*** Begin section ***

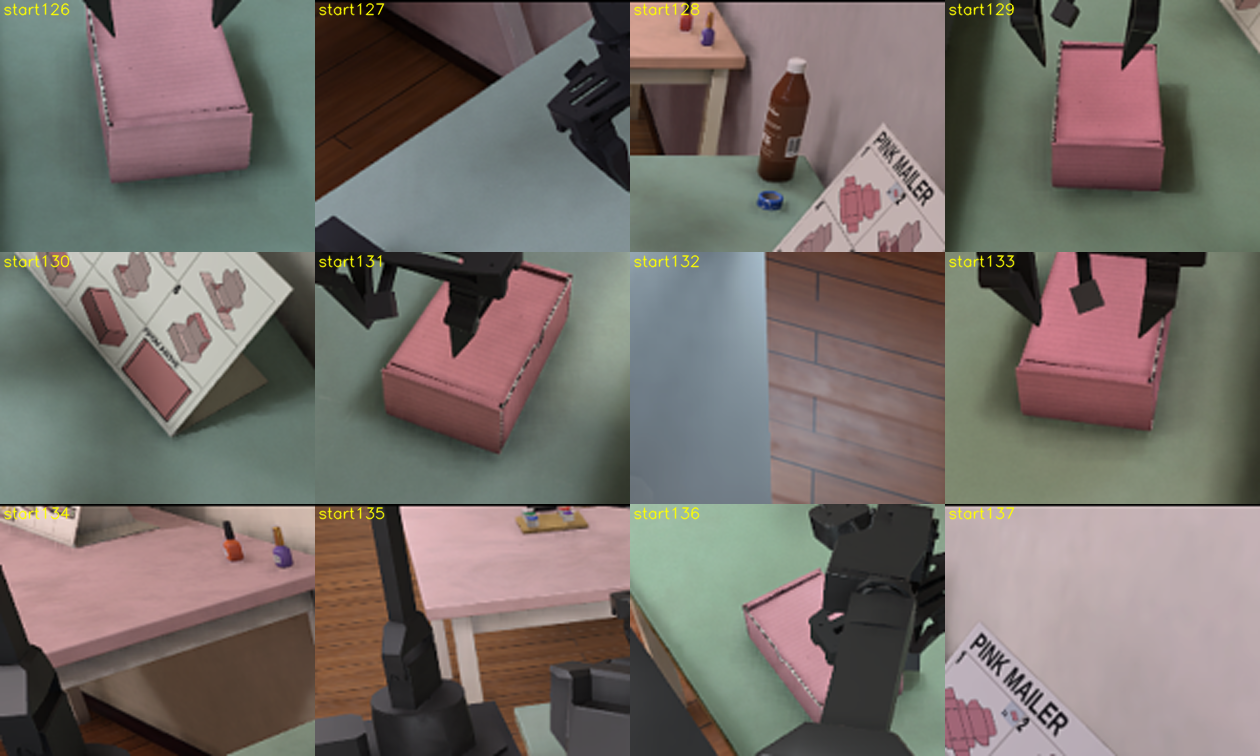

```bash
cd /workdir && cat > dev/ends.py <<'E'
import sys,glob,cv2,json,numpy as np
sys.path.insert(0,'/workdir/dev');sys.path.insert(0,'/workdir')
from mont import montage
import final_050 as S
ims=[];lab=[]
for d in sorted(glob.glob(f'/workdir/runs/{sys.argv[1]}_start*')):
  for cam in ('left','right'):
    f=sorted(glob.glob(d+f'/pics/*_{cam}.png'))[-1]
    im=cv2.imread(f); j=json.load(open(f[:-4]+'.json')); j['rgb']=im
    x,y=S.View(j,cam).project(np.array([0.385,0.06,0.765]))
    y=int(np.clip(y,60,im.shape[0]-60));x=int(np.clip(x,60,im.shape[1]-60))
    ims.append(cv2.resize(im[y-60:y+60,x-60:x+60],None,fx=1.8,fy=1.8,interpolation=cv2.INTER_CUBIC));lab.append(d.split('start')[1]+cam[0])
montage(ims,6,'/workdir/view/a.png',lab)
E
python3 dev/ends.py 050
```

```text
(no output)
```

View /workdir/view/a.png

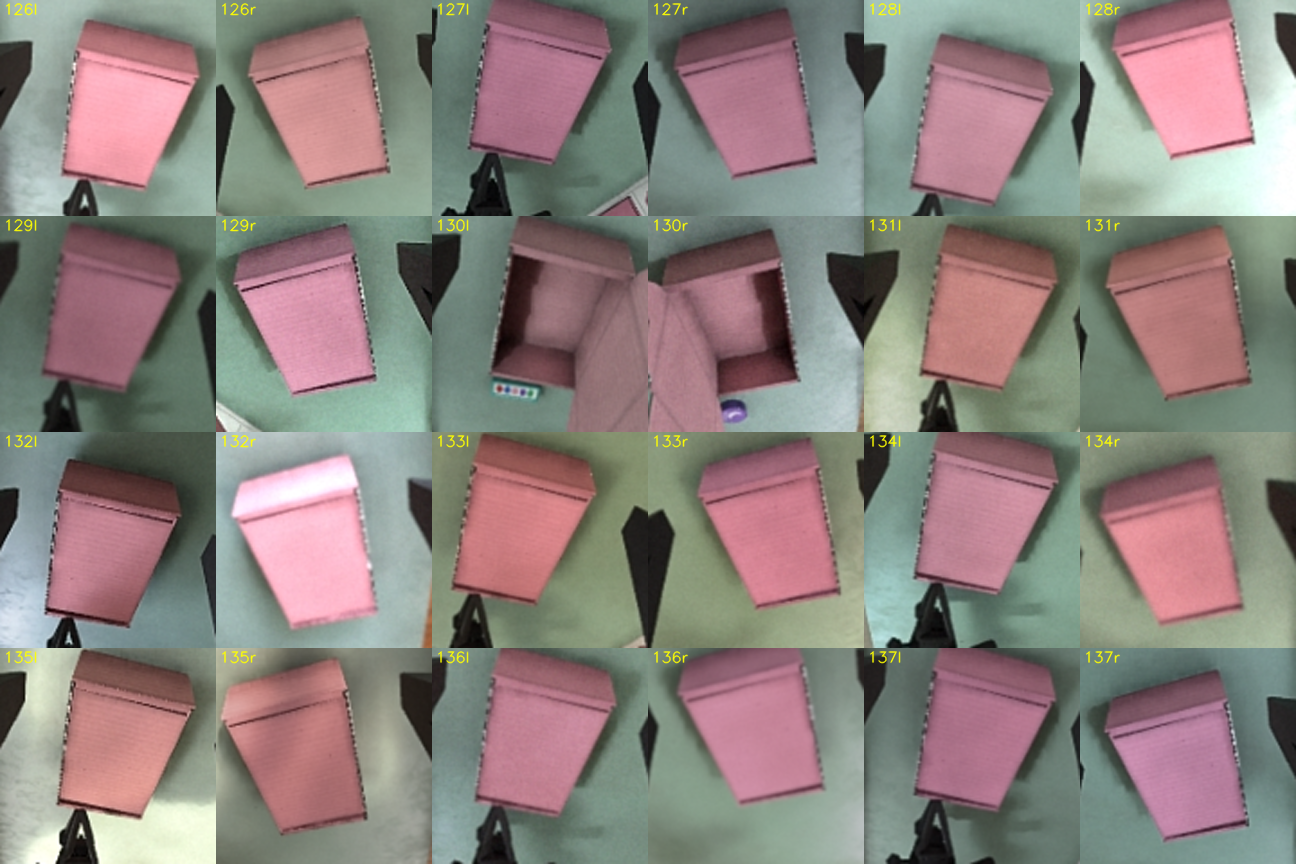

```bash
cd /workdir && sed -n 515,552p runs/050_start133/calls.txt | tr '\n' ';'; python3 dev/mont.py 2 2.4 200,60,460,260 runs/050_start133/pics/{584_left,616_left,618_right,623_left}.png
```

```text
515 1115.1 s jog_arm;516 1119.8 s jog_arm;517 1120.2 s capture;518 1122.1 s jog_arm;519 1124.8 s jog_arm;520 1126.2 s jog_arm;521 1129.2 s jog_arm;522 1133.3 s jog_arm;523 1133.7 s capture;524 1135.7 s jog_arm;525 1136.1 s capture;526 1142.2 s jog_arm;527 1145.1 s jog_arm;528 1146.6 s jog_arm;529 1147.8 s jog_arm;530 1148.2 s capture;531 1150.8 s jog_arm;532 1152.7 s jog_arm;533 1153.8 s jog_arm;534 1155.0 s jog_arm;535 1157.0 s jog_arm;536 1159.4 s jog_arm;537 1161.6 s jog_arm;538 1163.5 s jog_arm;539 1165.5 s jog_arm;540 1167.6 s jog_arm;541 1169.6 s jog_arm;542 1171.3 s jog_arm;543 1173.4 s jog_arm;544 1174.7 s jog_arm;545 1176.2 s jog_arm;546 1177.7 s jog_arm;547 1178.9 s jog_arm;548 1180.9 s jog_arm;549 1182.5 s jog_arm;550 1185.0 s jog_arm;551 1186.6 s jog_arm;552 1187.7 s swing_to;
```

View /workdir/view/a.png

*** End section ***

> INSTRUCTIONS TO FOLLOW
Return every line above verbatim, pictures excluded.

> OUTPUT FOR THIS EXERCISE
```bash
cd /workdir && cat > dev/ends.py <<'E'
import sys,glob,cv2,json,numpy as np
sys.path.insert(0,'/workdir/dev');sys.path.insert(0,'/workdir')
from mont import montage
import final_050 as S
ims=[];lab=[]
for d in sorted(glob.glob(f'/workdir/runs/{sys.argv[1]}_start*')):
  for cam in ('left','right'):
    f=sorted(glob.glob(d+f'/pics/*_{cam}.png'))[-1]
    im=cv2.imread(f); j=json.load(open(f[:-4]+'.json')); j['rgb']=im
    x,y=S.View(j,cam).project(np.array([0.385,0.06,0.765]))
    y=int(np.clip(y,60,im.shape[0]-60));x=int(np.clip(x,60,im.shape[1]-60))
    ims.append(cv2.resize(im[y-60:y+60,x-60:x+60],None,fx=1.8,fy=1.8,interpolation=cv2.INTER_CUBIC));lab.append(d.split('start')[1]+cam[0])
montage(ims,6,'/workdir/view/a.png',lab)
E
python3 dev/ends.py 050
```

```text
(no output)
```

View /workdir/view/a.png


```bash
cd /workdir && sed -n 515,552p runs/050_start133/calls.txt | tr '\n' ';'; python3 dev/mont.py 2 2.4 200,60,460,260 runs/050_start133/pics/{584_left,616_left,618_right,623_left}.png
```

```text
515 1115.1 s jog_arm;516 1119.8 s jog_arm;517 1120.2 s capture;518 1122.1 s jog_arm;519 1124.8 s jog_arm;520 1126.2 s jog_arm;521 1129.2 s jog_arm;522 1133.3 s jog_arm;523 1133.7 s capture;524 1135.7 s jog_arm;525 1136.1 s capture;526 1142.2 s jog_arm;527 1145.1 s jog_arm;528 1146.6 s jog_arm;529 1147.8 s jog_arm;530 1148.2 s capture;531 1150.8 s jog_arm;532 1152.7 s jog_arm;533 1153.8 s jog_arm;534 1155.0 s jog_arm;535 1157.0 s jog_arm;536 1159.4 s jog_arm;537 1161.6 s jog_arm;538 1163.5 s jog_arm;539 1165.5 s jog_arm;540 1167.6 s jog_arm;541 1169.6 s jog_arm;542 1171.3 s jog_arm;543 1173.4 s jog_arm;544 1174.7 s jog_arm;545 1176.2 s jog_arm;546 1177.7 s jog_arm;547 1178.9 s jog_arm;548 1180.9 s jog_arm;549 1182.5 s jog_arm;550 1185.0 s jog_arm;551 1186.6 s jog_arm;552 1187.7 s swing_to;
```

View /workdir/view/a.png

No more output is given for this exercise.